1-25

Vance turned as he heard the door to Miguel's office open, and watched a tall dark-haired woman emerge into the shadowed hallway. She was dressed in a man's shirt and pants. They looked like they might belong to Miguel, and Vance smirked to himself as he imagined what Miguel must have done to the clothes she had been wearing. 

There seemed to be something familiar about the way she carried herself as she walked boldly through the halls to the front of the compound, but he couldn't place her among the women he'd seen here before. Her eyes swept over him as she passed, and he felt his own eyes widen in a shock of bewildered recognition, but she ignored him, brushing by as if he mattered to her not at all. 

For a moment he had thought she was the woman he had shot, the one they'd left for dead in the woods. But no, that was impossible. She was just one of Miguel's girls, and he knew better than to challenge her. He didn't act, but his eyes followed her as she walked on. Then, as if in afterthought, she turned and looked at him again, this time as if she knew him. "Vance, please thank Mario for the breakfast." That was all she said. Before he could respond she was out the door. So he went to look for Mario.
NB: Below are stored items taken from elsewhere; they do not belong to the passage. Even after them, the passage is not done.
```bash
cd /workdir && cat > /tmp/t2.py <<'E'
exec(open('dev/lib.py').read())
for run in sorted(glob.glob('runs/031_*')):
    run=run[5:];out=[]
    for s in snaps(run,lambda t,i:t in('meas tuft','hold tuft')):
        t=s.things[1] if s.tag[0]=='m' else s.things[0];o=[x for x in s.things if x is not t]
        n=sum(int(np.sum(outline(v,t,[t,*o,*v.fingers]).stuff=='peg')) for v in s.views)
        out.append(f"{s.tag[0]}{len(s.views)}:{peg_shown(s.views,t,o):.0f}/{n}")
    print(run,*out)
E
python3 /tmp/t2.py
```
Leaving through the front entrance, Dema walked casually around toward the right side of the house, as if heading for the big limo. Then, using the limo for cover, she ducked quickly into the woods. There she returned to where she had left her clothing and, once again dressed in the jumpsuit and boots, went to where she had hidden her car. As she backed it around to head for the road, she glimpsed her face in the rear-view mirror, the deep green eyes now flecked with yellow, the dusky skin, the chestnut hair, and grinned.


Driving back down the road away from the hideout, Dema again recognized the stretch of road where she had leapt from the car the day she was abducted. Smiling broadly to herself, she found a spot to pull off the road, and parked. Getting out of the car, she crossed the road, climbed over the guardrail, jumped the ditch and walked into the woods.

Her developing shaman awareness guided her unerringly to the glade and the outcropping of rock where the snake den was hidden. Once more shedding her jumpsuit and boots, she set them aside and shifted again into snake form, but this time without the bloodless pallor, emulating instead the dark markings of those she was about to visit. Then the new Lamia crawled into the little cave, curled up among its denizens, and spent the rest of the day in snake-dreams with these friends who had helped save her life.


The following morning Dema returned to the Philadelphia DEA office. When she saw Jeff Strauss she ran up to him with a girlish smile and gave him a big hug. It took him only a moment to reciprocate enthusiastically but she broke it off and said, "Jeff, I've solved it! It all sorted out for me finally. But I might need your help to write it up. Willing?"

Jeff was more than willing. She offered up a modified version of her abduction and escape, her trip to Chicago and back, and her surveillance of the compound. The information she provided, corroborated by cross-references to other reports she and Jeff were now able to pull from existing files, was enough to authorize a raid on Miguel Ortega's Poconos hide-out, led by Jeff and Dema.

The raid went smoothly. Mysteriously, there was not much resistance. No guns were drawn, and the few who tried to run off into the woods were rounded up without much trouble. They finally got a look at the elusive Tonio as he was cuffed and led off to a police wagon. Dema said, "Keep an eye on that one, Jeff. He may have a few stashes still hidden in the swamps. Could have his own string of dealers too. But Miguel may have been onto him."

Only Miguel himself eluded the DEA bust. Those who would talk said he had inexplicably become severely weakened, both physically and mentally. Just days before the raid he had returned to his home country to recuperate, leaving the operation in the hands of his local minions. 

Dema knew, because Miguel had known, that there were tendrils of his organization throughout the city, managed in such a way that they knew little of each other, yet did not interfere in one another's operations. Without Miguel, this deft management would begin to fail. The inevitable power struggles between local leaders would bring discord, and that would bring the higher profile on police radar that Miguel had been able to avoid.


Her mission in Philadelphia successfully completed, Jeff and Dema celebrated with that dinner they had postponed. Inevitably, a large part of their conversation centered around the bust, and how Jeff would handle the clean-up after Dema was gone.

Then Jeff noticed that he was doing most of the talking, and she had grown quiet, pensive.

He asked, gently, "What's on your mind, Dema?"

She took a deep breath, half sighing. "It's all good, the bust and the clean-up. But it won't bring back the ones we've already lost."

"You're thinking about that file photo."

"That, and others." She forced a small smile. "Still, if we have saved a few from ending up there..."

Jeff nodded, his own expression growing wistful.

Soon enough the mood lightened, and they went on to enjoy their evening together. The next morning, though, Dema headed home to Chicago, a little reluctant to leave the scene where her Lamia adventure had begun, but eager to tell her grandmother Sedna all about its conclusion.